IntroductionGloriosa superba L. is an endangered ornamental plant of significant medicinal, commercial, and cultural value. This study establishes an efficient protocol for rapid in vitro propagation of this plant species through callus-mediated organogenesis using non-dormant corm explants.MethodsPlant tissue culture techniques were employed to facilitate the in vitro regeneration process of Gloriosa superba L. This encompassed various stages, including the acquisition of plant material, surface sterilization, formulation of growth media, and the execution of callogenesis, shooting, rooting, and acclimatization experiments.Results and DiscussionInvestigation into the impact of plant growth regulators on callogenesis unveiled diverse callus morphologies, dependent on regulator type and concentration, with the NAA and KN combination emerging as the most effective for callus induction. Specifically, the callus induction medium supplemented with 1.5 mg L−1 NAA, 0.5 mg L−1 KN, and 10 mg L−1 casein hydrolysate (CH) achieved remarkable results, boasting an 81.25% callus induction rate and a substantial callus biomass fresh weight of 333 mg.
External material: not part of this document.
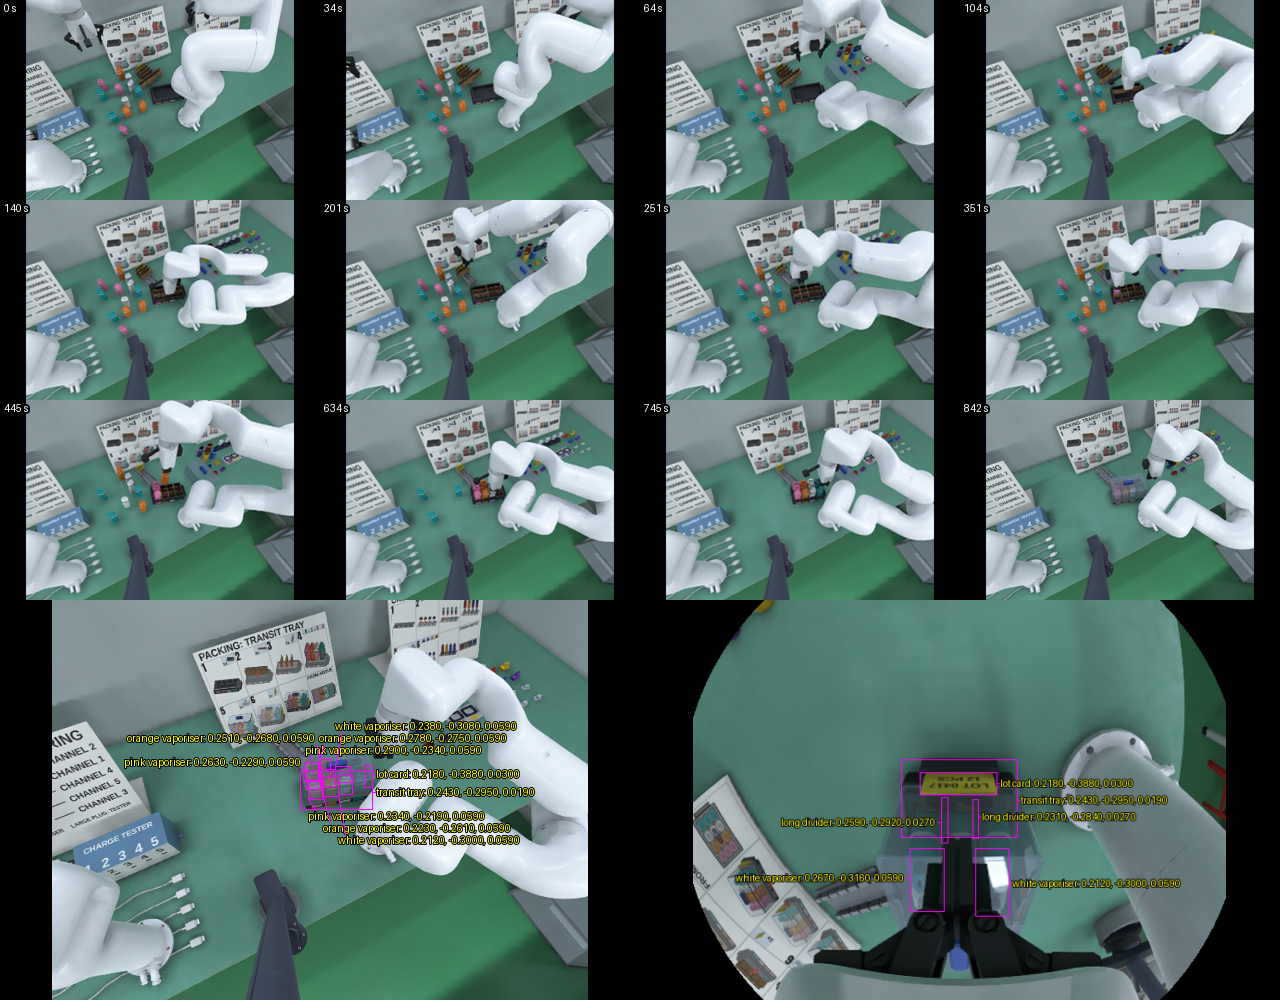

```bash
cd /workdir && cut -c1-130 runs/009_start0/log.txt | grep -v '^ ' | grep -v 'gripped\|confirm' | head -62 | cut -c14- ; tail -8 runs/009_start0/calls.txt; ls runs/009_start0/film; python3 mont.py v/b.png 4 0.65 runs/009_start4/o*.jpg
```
Furthermore, the combination of BAP and NAA facilitated optimal shoot primordia induction and shooting in callus derived from non-dormant corm explants. The shoot induction medium, enriched with 2.0 mg L−1 BAP, 0.5 mg L−1 NAA, 5 mg L−1 CH, and 20% (v/v) coconut water (CW), resulted in an impressive 83.33% shoot primordia formation rate and an average of 6.86 shoot primordia per callus. For root induction, the medium supplemented with 1.0 mg L−1 IBA displayed a high root induction rate of 81.25% and robust rooting (+++). Successful acclimatization of in vitro plantlets in controlled environments and shade net houses culminated in thriving growth, and upon transplantation into a garden soil blend (garden soil : sand : vermiculite, 2:1:1, v/v), with direct sunlight exposure, the plantlets demonstrated commendable development and form, boasting a 69% survival rate at the seven-week mark. These findings offer a robust foundation for scalable and sustainable propagation strategies, ensuring the conservation and utilization of this valuable species.